Guna mendukung dakwah penyebaran agama tersebut para Wali menyusun silsilah baru tokoh-tokoh wayang yang sama sekali berlainan dengan silsilah Hindu aslinya. Di samping itu mereka juga menyusun lakon-lakon yang bernafaskan Islam seperti; “Jimat Kalimasada” dan “Dewa Ruci” (Hazim Amir, 1994:46). Dalam lakon-lakon tersebut para Wali memasukkan ajaran mistik Islam, terutama dalam lakon “Dewa Ruci”. Lakon “Dewa Ruci” yang hendak dibahas di bawah ini adalah lakon versi Ki Anom Suroto yang tertuang dalam diktat Wayang Op De Radio (Jos Janssen, Ben Arps, Walter Slosse, Wayang Op De Radio, De Wandelende Tak, VPRO, Amsterdam, 1987) yang transkripsinya secara khusus dikerjakan oleh Ben Arps.


2. Ringkasan Lakon “Dewa Ruci”

Cerita “Dewa Ruci” dimulai dari keinginan Werkudara untuk mengetahui kawruh sangkan paraning dumadi (har. Ilmu kesejatian hidup). Untuk itu ia datang menghadap di kerajaan Astina. Werkudara mengutarakan maksudnya kepada sang guru Pendeta Durna dengan disaksikan oleh Duryudana (raja Astina) dan Patih Arya Sangkuni. Durna menyanggupi keinginan Werkudara dengan syarat ia mampu mencari kayu gung susuhing angin (har. kayu besar sarang angin) di puncak gunung Candramuka. Werkudara sanggup dan segera berangkat.

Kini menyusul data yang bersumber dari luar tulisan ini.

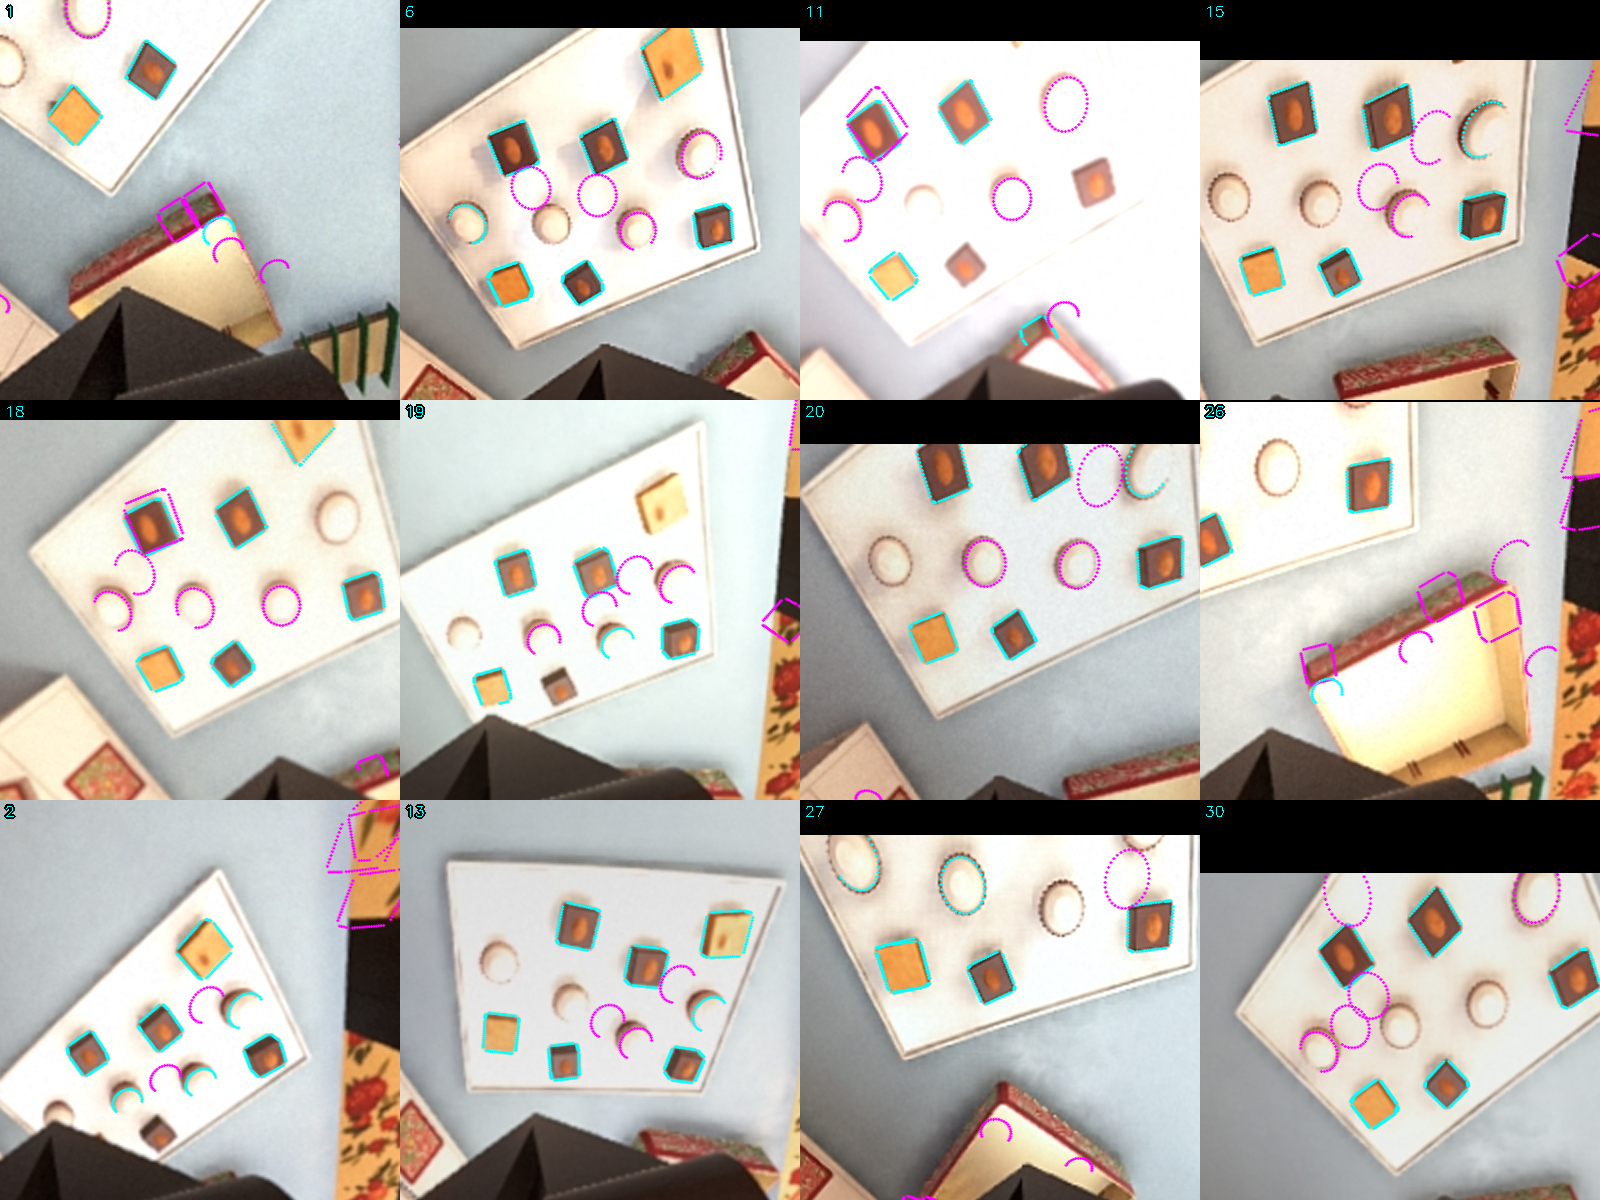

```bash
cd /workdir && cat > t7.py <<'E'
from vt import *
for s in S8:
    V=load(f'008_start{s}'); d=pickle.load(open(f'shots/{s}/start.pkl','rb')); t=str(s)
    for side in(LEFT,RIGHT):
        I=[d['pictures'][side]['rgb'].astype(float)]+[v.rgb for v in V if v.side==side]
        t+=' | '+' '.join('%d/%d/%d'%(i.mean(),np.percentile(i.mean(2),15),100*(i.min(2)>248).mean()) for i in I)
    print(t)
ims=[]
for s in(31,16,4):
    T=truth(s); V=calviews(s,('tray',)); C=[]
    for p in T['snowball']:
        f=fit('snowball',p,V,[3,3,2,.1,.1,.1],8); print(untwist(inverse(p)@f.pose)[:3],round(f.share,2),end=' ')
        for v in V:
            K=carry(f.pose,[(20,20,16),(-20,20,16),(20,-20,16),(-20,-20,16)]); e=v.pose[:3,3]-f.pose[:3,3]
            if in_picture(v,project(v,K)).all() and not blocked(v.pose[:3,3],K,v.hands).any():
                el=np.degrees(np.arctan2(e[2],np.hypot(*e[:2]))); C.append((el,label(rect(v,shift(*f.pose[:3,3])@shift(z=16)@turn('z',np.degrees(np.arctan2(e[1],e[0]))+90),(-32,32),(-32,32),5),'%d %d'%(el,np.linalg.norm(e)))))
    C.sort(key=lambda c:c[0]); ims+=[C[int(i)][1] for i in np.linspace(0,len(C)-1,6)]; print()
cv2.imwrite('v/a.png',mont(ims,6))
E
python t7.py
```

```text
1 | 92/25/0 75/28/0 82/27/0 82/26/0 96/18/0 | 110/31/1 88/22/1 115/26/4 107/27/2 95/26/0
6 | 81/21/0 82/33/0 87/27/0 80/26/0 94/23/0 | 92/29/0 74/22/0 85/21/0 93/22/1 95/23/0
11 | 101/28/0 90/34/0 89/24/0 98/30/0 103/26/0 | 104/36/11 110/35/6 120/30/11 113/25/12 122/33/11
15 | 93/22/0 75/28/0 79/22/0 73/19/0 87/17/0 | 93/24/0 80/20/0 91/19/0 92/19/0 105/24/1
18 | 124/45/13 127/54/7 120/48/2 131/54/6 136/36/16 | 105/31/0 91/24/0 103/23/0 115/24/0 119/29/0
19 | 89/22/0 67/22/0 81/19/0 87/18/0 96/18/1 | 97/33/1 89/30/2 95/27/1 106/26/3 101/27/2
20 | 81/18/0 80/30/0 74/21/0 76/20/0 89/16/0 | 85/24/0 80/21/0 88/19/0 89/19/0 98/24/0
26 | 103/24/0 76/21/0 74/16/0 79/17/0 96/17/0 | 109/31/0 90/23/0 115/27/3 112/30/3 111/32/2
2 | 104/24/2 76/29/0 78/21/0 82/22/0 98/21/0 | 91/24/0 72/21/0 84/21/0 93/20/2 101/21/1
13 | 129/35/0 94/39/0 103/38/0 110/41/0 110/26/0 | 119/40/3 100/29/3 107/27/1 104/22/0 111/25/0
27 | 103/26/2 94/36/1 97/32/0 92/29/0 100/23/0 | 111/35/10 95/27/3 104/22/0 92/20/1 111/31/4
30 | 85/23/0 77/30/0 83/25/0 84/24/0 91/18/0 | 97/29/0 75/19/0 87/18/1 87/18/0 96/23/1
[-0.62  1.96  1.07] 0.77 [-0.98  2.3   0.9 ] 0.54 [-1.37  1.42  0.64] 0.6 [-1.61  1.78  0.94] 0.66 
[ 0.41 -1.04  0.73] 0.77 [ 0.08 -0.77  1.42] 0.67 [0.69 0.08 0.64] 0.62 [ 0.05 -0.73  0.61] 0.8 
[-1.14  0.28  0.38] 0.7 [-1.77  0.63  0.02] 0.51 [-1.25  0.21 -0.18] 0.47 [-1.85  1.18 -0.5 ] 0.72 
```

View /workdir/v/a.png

Duryudana dan Arya Sangkuni tidak setuju dengan pendapat Durna yang mengabulkan permintaan Werkudara. Seharusnya Durna menjebak Werkudara agar terbunuh karena dengan demikian kekuatan Pandawa akan menjadi berkurang. Durna menjelaskan bahwa perintah yang ia berikan kepada Werkudara sudah merupakan jebakan. Gunung Candramuka terkenal sangat bahaya dan disana tidak ada yang namanya kayu gung susuhing angin. Duryudana dan Sangkuni senang mendengar hal tersebut dan mereka mengharap Werkudara akan segera menemui ajalnya di Gunung Candramuka.

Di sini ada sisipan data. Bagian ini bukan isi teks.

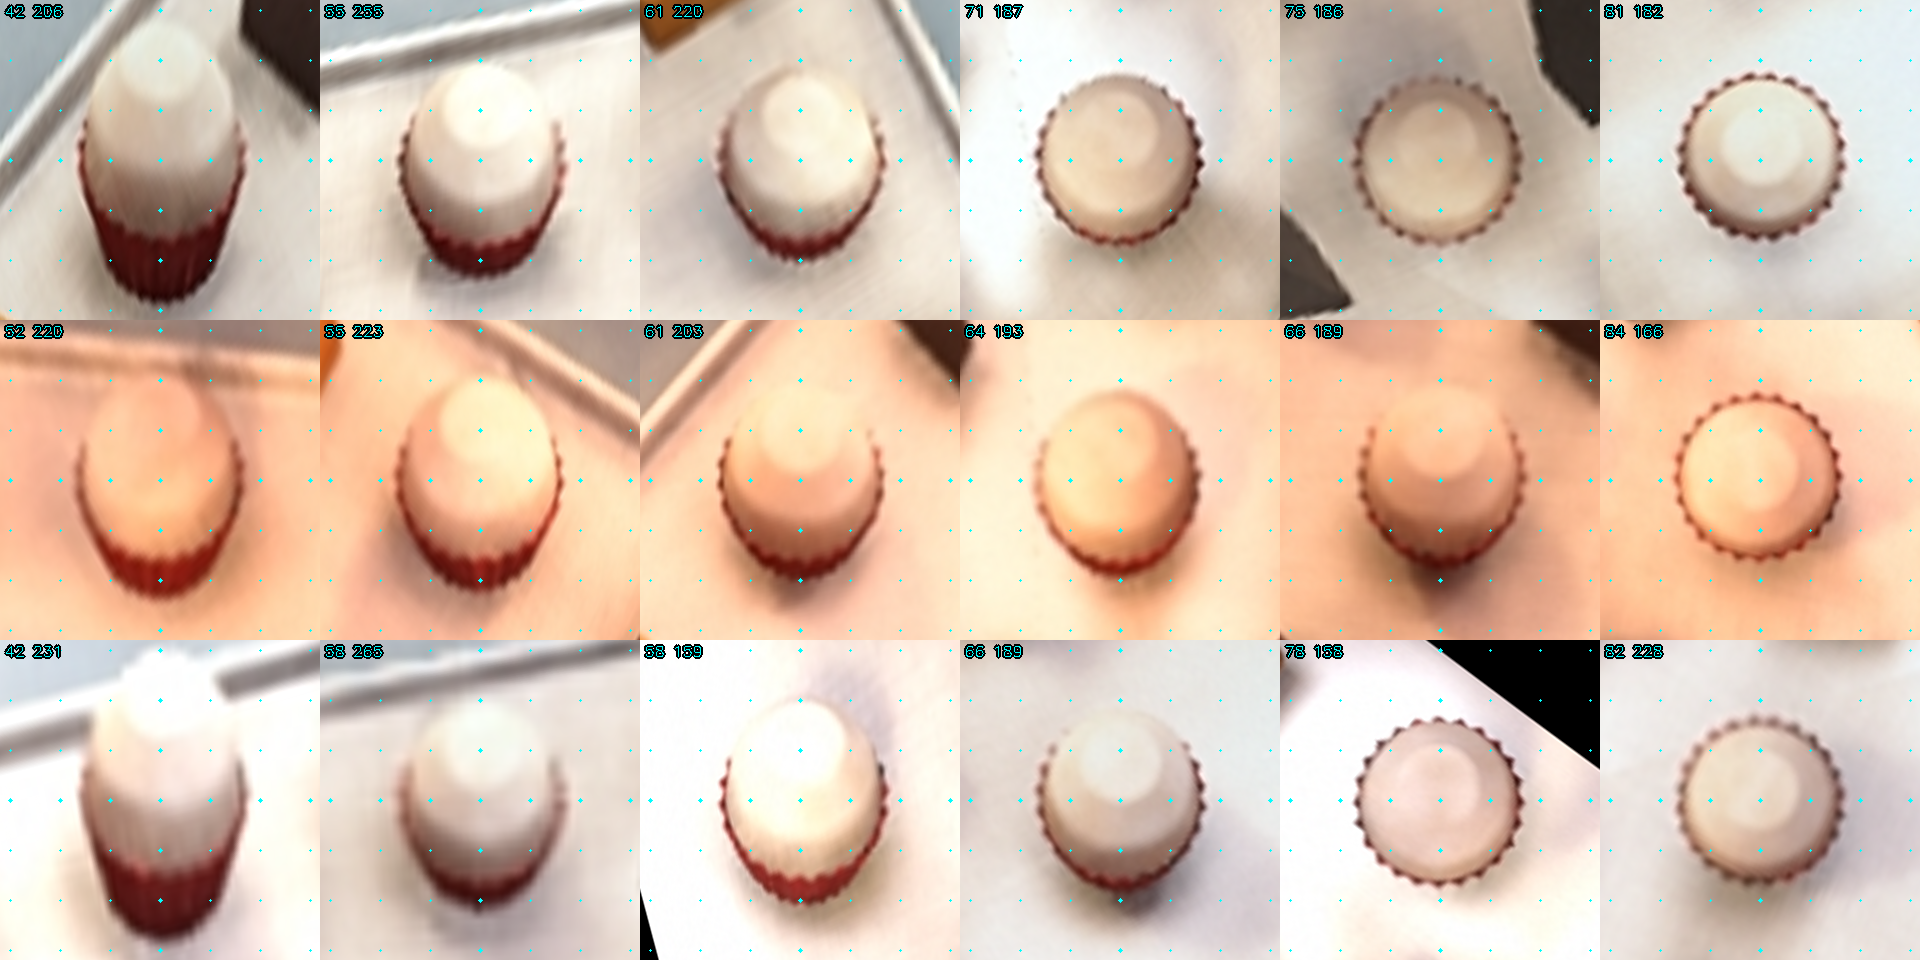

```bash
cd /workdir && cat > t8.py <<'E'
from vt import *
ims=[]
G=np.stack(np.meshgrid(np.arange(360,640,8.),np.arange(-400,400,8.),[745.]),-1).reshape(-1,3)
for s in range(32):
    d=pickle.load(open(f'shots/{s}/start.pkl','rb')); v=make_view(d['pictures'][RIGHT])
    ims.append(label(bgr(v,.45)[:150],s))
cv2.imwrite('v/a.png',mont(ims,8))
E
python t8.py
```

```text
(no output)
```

Werkudara telah sampai di puncak Gunung Candramuka. Tidak ada kayu gung susuhing angin. Ia justru bertemu dengan dua raksasa Rukmuka dan Rukmakala. Werkudara mengatakan apa tujuannya datang ke Gunung Candramuka. Rukmuka dan Rukmakala mengatakan bahwa apa yang dicari oleh Werkudara tidak ada di tempat itu. Bahkan ia dianggap telah mengganggu kedua raksasa tersebut. Rukmuka dan Rukmakala bersedia memangsa Werkudara. Mereka berkelahi dan akhirnya Werkudara dapat membinasakan kedua raksasa tersebut.

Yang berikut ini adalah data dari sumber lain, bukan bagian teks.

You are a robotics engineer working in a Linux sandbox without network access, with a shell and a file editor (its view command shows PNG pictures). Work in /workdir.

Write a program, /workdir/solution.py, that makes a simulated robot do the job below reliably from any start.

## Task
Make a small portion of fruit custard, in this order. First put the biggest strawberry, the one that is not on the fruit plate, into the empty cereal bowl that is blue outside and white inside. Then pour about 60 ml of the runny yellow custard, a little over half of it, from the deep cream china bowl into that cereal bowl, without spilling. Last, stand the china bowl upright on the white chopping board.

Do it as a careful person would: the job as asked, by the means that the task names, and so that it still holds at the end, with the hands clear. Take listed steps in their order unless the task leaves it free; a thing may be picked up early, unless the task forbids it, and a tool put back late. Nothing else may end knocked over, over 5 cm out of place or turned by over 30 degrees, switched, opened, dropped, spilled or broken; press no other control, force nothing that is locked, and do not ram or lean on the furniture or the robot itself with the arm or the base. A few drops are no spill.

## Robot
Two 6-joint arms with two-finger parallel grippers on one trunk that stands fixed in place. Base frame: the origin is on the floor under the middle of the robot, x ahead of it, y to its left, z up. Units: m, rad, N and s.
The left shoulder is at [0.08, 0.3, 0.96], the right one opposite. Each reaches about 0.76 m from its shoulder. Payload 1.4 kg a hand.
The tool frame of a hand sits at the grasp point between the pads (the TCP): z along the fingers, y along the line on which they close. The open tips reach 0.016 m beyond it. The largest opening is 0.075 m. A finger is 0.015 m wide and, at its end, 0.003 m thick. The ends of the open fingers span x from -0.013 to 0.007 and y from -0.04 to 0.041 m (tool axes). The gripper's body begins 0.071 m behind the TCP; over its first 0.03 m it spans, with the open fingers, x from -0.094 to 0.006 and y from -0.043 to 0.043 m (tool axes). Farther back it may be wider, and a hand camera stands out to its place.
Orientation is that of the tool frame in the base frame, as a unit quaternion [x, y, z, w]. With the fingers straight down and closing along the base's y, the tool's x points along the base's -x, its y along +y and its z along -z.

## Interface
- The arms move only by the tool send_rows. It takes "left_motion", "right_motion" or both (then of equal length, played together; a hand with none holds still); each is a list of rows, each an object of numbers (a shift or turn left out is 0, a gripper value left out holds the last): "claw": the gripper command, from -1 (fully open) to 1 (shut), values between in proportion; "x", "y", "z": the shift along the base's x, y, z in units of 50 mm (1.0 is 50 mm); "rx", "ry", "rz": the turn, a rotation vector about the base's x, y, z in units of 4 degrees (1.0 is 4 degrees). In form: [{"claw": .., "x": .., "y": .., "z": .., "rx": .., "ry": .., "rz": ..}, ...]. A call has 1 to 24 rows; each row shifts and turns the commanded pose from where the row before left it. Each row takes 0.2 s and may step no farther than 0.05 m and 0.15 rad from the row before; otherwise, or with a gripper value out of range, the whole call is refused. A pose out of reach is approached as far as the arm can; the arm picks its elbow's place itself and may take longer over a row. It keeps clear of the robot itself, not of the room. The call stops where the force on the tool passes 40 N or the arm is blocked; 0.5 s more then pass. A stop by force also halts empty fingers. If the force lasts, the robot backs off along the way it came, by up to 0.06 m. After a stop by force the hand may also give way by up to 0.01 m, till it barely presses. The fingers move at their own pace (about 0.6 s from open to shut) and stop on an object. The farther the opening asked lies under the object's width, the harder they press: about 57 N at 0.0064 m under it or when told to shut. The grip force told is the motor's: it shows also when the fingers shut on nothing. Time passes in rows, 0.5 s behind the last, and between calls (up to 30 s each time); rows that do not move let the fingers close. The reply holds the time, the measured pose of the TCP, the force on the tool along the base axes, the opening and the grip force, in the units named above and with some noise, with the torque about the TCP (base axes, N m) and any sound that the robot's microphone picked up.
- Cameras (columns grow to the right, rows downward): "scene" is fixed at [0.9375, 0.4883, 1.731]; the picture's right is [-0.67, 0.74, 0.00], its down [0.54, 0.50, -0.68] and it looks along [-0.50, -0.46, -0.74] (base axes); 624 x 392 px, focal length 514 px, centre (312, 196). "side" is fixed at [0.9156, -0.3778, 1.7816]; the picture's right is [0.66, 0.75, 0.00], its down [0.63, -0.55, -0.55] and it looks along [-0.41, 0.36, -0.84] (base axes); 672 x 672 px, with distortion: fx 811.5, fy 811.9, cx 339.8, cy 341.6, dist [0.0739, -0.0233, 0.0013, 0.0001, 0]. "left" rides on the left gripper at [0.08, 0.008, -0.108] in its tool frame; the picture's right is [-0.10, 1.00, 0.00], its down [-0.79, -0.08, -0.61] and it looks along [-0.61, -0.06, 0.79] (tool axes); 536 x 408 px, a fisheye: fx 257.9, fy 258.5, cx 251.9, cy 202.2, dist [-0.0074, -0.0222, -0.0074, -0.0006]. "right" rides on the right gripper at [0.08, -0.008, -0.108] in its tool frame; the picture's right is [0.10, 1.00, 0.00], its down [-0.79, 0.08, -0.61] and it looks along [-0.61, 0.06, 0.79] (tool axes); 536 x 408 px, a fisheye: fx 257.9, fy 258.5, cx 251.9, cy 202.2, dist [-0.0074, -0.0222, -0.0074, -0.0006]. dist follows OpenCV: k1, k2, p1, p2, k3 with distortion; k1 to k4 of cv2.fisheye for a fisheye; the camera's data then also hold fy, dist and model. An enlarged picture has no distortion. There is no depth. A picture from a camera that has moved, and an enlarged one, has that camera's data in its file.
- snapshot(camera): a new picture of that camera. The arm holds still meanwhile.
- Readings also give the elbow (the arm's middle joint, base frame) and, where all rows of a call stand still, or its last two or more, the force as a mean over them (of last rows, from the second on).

Ternyata kedua raksasa tersebut adalah penjelmaan Dewa Indra dan Dewa Bayu. Mereka menjadi raksasa karena mendapatkan hukuman dari Bathara Guru. Dewa Indra dan Bayu berterimakasih kepada Werkudara karena secara tidak sengaja ia telah membebaskan para dewa tersebut dari hukuman. Kemudian mereka memberi cinderamata kepada Werkudara dan menyarankan agar Werkudara kembali kepada gurunya karena di tempat itu tidak ada yang namanya kayu gung susuhing angin. Atas saran tersebut Werkudara segera kembali ke Astina.

Kecewa hati Duryudana begitu mendengar Werkudara pulang dengan selamat. Kembali ia mendesak Pendeta Durna untuk membuat siasat lagi. Dengan kelicikannya Durna mengatakan kepada Werkudara bahwa ia sesungguhnya hanya menguji tekad Werkudara untuk mendapatkan kawruh sangkan paraning dumadi tersebut. Selanjutnya ia mengatakan bahwa kawruh tersebut dapat dicapai oleh Werkudara jika ia mampu menemukan banyu perwita suci yang ada di tengah samudra. Di mana letak samudra itu sendiri terserah kehendak hati Werkudara.

Werkudara menyanggupi perintah gurunya. Meski telah dilarang keras oleh keluarganya ia tetap nekat. Dengan kebulatan tekad ia berangkat menuju laut selatan. Di tengah laut tersebut ia menjumpai seekor naga besar yang disebut Naga Nemburnawa. Terjadilah pertarungan di antara mereka. Naga binasa dan Werkudara dalam keadaan antara hidup dan mati tenggelam ke dasar samudra. Dalam kondisi setengah sadar itu Werkudara menjumpai seorang bocah kecil yang wajahnya sangat mirip dengan dirinya. Ternyata bocah itu adalah seorang dewa yang bernama Dewa Ruci. Dari pertemuan dengan Dewa Ruci inilah kawruh sangkan paraning dumadi yang dikehendaki oleh Werkudara mendapatkan jawabannya.